100th Anniversary of the Kingsbury Commitment
100th Anniversary of the Kingsbury Commitment
100th Anniversary of the Kingsbury Commitment

    Get Involved Today

    Today marks the 100th anniversary of an agreement called the Kingsbury Commitment that embodied some of the most fundamental principles that underly our communications networks.


    In honor of its 100th anniversary, it’s worth pausing to remember how the Kingsbury Commitment set a national goal to ensure interconnection and provide at least basic telephone service to all Americans. Our country has not wavered from that fundamental commitment since. As we now move into new IP-based phone networks and communications infrastructure, we must hold fast to this commitment to make sure no one is left behind in the phone network transition.

    What Is The Kingsbury Commitment?

    The Kingsbury Commitment is a deal struck in 1913 between American Telegraph & Telephone (now AT&T) and the Department of Justice, settling an antitrust investigation into AT&T’s market power, especially over long-distance phone service.

    In 1913, the U.S. filed an antitrust lawsuit against AT&T to break up its growing monopoly in the phone service market. While Congress contemplated nationalizing the long distance telephone network, AT&T settled the antitrust lawsuit with the Kingsbury Commitment. In the Kingsbury Commitment, AT&T agreed to allow independent local telephone companies to interconnect with AT&T’s long distance network, divest Western Union, and refrain from purchasing other companies if the Interstate Commerce Commission objected.

    The Kingsbury Commitment became one of the first federal actions underscoring the importance of interconnection to enabling competition among communications networks and the importance of ensuring network build-out to all Americans. Federal law subsequently recognized the significance of interconnection by requiring carriers to physically connect with one another and detailing the interconnection obligations of telecommunications carriers.

    Service To All Americans In The 21st Century

    Thus, through smart policy decisions guided by the basic principles of interconnection, service to everyone, and consumer protection (which Public Knowledge has paired with network reliability and public safety in our Five Fundamentals framework), our government seized the opportunity to create a telecommunications infrastructure that became the envy of the world. The story of the Kingsbury Commitment shows us that the core public interest features of our current network are not inherent physical characteristics of the materials used to build the networks or the protocols used on them, but rather are the result of policy decisions and rules that established the minimum public interest protections that society expected from carriers.

    As companies now upgrade their networks to IP-based technologies, it remains no less important that our communications infrastructure serves everyone.

    We as a nation have committed to bring at least some level of basic communications service to everyone, and we as a nation enjoy the benefits of a communications infrastructure that reaches everyone. It makes no difference what technical protocols the network is using–what matters is that our network continues to serve the public’s need to use communications technologies to conduct business, contact loved ones, and call for help in emergencies.
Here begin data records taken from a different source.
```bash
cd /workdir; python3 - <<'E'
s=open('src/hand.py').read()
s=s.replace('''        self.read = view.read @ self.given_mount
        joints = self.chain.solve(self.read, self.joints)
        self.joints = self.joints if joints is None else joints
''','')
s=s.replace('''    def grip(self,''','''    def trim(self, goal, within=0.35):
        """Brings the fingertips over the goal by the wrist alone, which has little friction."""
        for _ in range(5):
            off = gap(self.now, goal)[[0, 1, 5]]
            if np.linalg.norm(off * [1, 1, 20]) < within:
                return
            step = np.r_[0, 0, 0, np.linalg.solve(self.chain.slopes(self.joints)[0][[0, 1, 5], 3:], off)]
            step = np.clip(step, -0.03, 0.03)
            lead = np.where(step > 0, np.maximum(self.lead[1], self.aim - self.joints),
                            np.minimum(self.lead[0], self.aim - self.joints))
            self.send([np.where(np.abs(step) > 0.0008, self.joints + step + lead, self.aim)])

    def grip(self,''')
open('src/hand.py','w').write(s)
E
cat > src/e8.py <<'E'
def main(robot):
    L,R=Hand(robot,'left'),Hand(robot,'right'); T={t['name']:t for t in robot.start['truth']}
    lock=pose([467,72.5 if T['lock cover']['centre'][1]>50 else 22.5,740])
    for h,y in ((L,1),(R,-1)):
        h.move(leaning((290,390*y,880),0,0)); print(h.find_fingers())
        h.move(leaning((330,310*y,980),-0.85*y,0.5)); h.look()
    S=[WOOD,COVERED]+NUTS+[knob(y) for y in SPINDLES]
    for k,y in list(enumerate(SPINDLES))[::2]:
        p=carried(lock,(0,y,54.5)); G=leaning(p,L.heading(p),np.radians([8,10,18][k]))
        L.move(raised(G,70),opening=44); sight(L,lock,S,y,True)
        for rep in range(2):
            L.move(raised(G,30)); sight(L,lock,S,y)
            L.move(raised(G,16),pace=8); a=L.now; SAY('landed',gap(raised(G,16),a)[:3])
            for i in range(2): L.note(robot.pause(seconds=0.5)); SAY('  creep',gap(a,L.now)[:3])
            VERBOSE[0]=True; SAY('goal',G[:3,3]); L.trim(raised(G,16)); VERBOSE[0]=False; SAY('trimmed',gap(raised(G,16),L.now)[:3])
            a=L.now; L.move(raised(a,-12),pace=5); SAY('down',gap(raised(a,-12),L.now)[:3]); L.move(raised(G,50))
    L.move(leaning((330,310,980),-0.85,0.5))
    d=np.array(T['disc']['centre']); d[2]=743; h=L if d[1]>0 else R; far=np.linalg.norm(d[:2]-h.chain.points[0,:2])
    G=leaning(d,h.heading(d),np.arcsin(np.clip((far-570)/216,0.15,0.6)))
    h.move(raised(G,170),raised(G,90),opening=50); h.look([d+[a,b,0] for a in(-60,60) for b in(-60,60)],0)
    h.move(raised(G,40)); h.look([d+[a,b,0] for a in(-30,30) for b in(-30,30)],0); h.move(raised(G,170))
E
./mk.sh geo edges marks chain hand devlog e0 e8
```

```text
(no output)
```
    The Kingsbury Commitment and Competition Today

    The Kingsbury Commitment’s decision to encourage service by mandating interconnection also became a crucial part of the U.S.’s competition policy for commuications networks. A requirement to interconnect with any device that did not harm the network gave consumers their first choice of telephone equipment in the history of the phone network—as well as enabling new innovations like answering machines and fax machines. Requirements to allow “electronic publishers” and other “enhanced service providers” to interconnect with and use the telephone network created a new universe of services that relied on the phone system like burglar alarms, medical alert systems, and voice mail.

    Ultimately, the combination of these rules led to the creation of the dial-up modem and the Internet. Thus the seeds of today’s new networks were planted by the fundamental values embodied in this 1913 agreement.

    More recent actions to promote competition, like the Telecommunications Act of 1996’s efforts to encourage facilities-based broadband competition, have only demonstrated that there is no guarantee that deregulation will lead to new competition, and competition in turn does not necessarily ensure all of the consumer benefits we have come to expect from basic phone service. Given this, it is crucial that policymakers not find themselves deregulating to the point where we are left with an even more consolidated market with no rules creating a minimum level of service and protection for users.

    The Kingsbury Commitment’s anniversary reminds us that the success of our communications networks depends on our commitment to certain fundamentals public interest values. As we move forward into new technologies, these lessons do not change and our reliance on those values should remain.